En Afrique, il faut réarmer la pensée

2023/08/25 | Par Achille Mbembe

Longueur de l’article : 2205 mots

Article paru dans l’édition du journal Le Monde daté du 5 août.

Achille Mbembe, philosophe et historien, est directeur de la Fondation de l’innovation pour la démocratie. Dernier livre paru : La Communauté terrestre (La Découverte, 208 p., 20 €).

Les prises du pouvoir par les militaires au Mali, en Guinée, au Burkina Faso et au Niger, tout comme d’autres conflits plus ou moins sanglants dans les territoires africains anciennement colonisés par la France, ne sont que des symptômes des transformations profondes que l’on a longtemps occultées et dont l’accélération soudaine prend à contre-pied nombre d’observateurs distraits. Derniers soubresauts de la longue agonie du modèle français de la décolonisation incomplète, pourrait-on arguer. Encore faut-il préciser que ces luttes sont, pour l’essentiel, portées par des forces éminemment endogènes. A tout prendre, elles annoncent la fin inéluctable d’un cycle qui, entamé au lendemain de la Seconde Guerre mondiale, aura duré près d’un siècle.

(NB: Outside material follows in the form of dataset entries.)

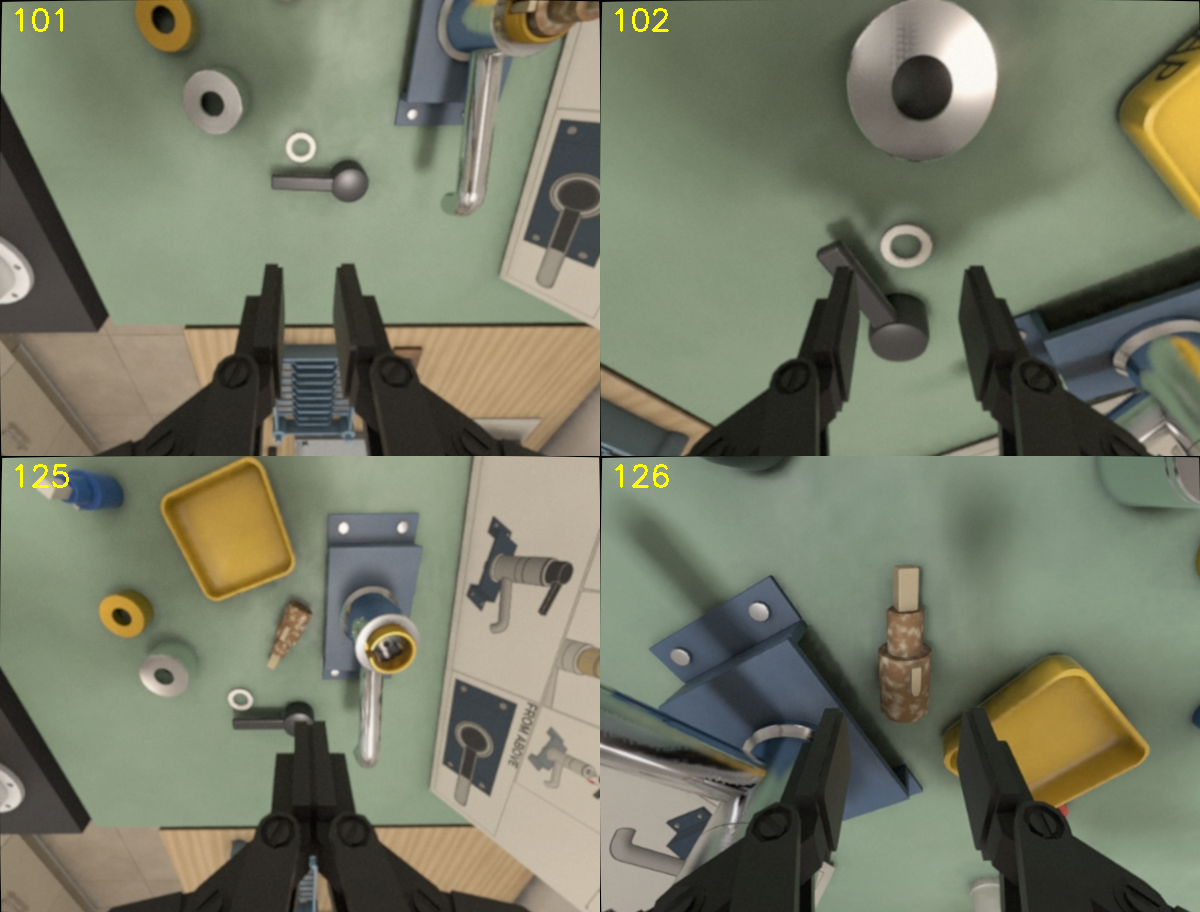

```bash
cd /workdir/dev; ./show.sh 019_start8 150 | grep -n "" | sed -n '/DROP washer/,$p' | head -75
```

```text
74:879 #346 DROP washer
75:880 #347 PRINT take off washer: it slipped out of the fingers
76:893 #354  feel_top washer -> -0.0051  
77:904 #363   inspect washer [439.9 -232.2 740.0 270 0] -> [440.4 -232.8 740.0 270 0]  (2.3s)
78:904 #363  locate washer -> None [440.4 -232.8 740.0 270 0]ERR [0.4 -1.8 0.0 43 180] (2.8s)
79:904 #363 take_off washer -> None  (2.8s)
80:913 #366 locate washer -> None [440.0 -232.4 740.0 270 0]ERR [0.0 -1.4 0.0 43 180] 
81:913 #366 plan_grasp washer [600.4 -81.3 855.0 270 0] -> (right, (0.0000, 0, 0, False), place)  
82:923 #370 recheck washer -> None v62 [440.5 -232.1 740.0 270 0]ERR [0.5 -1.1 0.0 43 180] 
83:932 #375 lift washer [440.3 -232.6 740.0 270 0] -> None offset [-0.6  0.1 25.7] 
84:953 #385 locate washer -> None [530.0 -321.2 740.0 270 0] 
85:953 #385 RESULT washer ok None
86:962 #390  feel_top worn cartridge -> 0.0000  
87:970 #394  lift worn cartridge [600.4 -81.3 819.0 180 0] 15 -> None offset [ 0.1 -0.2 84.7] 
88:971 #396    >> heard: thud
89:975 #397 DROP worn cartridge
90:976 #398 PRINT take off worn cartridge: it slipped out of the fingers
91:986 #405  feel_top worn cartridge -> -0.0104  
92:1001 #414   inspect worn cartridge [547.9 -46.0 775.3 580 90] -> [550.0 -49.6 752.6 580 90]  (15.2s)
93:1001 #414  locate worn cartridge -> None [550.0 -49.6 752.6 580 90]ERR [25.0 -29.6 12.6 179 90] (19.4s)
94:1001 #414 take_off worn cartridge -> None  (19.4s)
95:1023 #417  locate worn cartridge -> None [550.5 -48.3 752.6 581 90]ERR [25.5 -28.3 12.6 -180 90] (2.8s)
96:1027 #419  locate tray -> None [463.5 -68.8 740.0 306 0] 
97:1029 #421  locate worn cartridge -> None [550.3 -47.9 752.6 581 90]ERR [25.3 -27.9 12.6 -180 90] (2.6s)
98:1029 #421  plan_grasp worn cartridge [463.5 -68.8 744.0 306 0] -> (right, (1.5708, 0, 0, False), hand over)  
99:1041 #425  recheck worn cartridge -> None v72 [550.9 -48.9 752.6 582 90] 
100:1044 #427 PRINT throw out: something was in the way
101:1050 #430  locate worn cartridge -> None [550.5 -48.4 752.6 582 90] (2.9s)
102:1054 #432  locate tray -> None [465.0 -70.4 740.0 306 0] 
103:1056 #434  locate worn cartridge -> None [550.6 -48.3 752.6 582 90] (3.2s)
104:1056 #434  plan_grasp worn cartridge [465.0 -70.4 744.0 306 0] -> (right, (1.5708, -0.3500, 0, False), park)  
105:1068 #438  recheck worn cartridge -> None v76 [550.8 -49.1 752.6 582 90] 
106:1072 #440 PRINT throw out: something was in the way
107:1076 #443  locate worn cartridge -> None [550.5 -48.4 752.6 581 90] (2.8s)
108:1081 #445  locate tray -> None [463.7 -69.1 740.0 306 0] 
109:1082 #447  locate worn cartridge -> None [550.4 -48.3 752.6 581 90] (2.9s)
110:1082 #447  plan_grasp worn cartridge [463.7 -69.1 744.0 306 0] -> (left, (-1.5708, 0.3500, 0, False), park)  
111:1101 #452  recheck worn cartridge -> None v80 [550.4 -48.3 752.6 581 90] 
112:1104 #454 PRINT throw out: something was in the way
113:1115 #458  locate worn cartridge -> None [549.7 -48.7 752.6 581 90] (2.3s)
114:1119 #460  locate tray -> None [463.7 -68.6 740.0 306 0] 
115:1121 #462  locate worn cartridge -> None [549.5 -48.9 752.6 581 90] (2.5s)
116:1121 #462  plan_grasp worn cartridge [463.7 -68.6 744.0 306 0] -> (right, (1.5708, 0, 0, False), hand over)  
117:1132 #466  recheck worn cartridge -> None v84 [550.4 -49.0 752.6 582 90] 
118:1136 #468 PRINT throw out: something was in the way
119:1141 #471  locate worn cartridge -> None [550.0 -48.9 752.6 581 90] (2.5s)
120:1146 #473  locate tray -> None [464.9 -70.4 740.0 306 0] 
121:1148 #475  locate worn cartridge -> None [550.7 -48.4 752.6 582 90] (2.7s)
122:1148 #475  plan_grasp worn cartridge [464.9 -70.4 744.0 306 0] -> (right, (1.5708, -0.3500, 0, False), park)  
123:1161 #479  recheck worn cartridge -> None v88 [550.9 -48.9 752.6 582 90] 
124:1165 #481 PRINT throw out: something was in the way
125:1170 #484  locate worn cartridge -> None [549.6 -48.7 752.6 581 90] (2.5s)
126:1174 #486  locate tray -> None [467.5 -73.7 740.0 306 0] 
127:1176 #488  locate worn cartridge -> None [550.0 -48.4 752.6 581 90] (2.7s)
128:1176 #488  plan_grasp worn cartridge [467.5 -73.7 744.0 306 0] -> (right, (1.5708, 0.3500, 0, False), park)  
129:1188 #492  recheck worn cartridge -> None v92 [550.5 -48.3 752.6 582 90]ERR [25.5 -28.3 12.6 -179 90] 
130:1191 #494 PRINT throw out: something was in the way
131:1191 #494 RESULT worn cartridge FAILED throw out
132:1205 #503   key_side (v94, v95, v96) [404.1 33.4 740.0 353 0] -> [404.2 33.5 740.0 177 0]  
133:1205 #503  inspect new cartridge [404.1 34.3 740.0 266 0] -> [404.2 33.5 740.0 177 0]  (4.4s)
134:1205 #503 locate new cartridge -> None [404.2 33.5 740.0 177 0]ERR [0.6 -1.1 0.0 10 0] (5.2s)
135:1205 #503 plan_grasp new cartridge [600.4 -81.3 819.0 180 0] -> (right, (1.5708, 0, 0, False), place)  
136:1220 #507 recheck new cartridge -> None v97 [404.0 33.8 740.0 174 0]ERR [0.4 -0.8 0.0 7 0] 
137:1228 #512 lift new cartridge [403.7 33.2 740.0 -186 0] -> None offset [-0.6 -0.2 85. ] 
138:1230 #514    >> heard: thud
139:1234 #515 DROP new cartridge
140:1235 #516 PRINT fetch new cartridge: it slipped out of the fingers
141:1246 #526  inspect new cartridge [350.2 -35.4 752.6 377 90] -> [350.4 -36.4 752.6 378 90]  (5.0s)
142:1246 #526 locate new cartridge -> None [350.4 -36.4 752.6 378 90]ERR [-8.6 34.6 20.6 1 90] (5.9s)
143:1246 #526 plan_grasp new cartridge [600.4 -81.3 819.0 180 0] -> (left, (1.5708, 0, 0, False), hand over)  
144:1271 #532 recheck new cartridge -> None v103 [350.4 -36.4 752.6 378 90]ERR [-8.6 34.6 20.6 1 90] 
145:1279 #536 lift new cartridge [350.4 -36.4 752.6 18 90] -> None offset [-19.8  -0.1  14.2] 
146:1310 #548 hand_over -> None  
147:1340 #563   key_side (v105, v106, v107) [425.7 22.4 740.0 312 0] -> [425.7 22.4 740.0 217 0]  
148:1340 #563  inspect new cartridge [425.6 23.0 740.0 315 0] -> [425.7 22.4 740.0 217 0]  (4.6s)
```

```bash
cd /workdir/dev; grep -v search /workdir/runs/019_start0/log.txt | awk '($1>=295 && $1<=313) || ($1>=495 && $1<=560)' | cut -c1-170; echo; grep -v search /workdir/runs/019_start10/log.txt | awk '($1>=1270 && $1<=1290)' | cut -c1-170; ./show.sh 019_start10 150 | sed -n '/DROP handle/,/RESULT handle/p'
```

Certes, il existe toujours des bases militaires au Sénégal, en Côte d’Ivoire, au Gabon, au Tchad et à Djibouti. Le franc CFA n’a toujours pas été aboli, et l’Agence française de développement est loin d’avoir achevé sa mue. Entre-temps, les centres culturels français ont changé de nom. Nonobstant la permanence de ces vestiges d’un temps révolu, la France ne décide plus de tout dans ses anciennes possessions coloniales. Au demeurant, la plupart de ces outils et bien d’autres sont dorénavant désuets. Le temps est peut-être venu de s’en débarrasser, et en bon ordre.

Le hiatus serait ainsi clos. Placés pour une fois devant leurs responsabilités, les Africains ne disposeraient plus d’aucune échappatoire. La décolonisation serait parachevée et, surtout, actée. Car l’étau que la France maintenait sur ses anciennes colonies s’est largement desserré en ce début de siècle, parfois en dépit de sa volonté. Dans le tournant historique en cours, celle-ci n’est plus qu’un acteur secondaire. Non pas parce qu’elle aurait été évincée par la Russie ou par la Chine, épouvantails que savent bien agiter ses ennemis et pourfendeurs locaux dans le but de mieux la rançonner, mais parce que, dans un mouvement inédit et périlleux d’autorecentrage, dont beaucoup peinent à prendre toute la mesure, l’Afrique est entrée dans un autre cycle historique.

Mue par des forces, pour l’essentiel autochtones, elle est en train de se retourner sur elle-même. Pour qui veut comprendre les ressorts profonds de ce pivotage, les luttes multiformes qu’il entraîne et son inscription dans la longue durée, il faut changer de grille d’analyse et partir d’autres postulats. Il faut surtout commencer par prendre au sérieux les compréhensions que les sociétés africaines elles-mêmes ont désormais de leur vie historique propre. Le continent fait en effet l’expérience de transformations multiples et simultanées. D’ampleur variable, elles touchent tous les ordres de la société et se traduisent par des ruptures en cascade. A la faveur du multipartisme, les enjeux de masse sont de retour, tandis que ne cessent de se creuser de nouvelles inégalités et qu’apparaissent de nouveaux conflits, notamment entre genres et générations.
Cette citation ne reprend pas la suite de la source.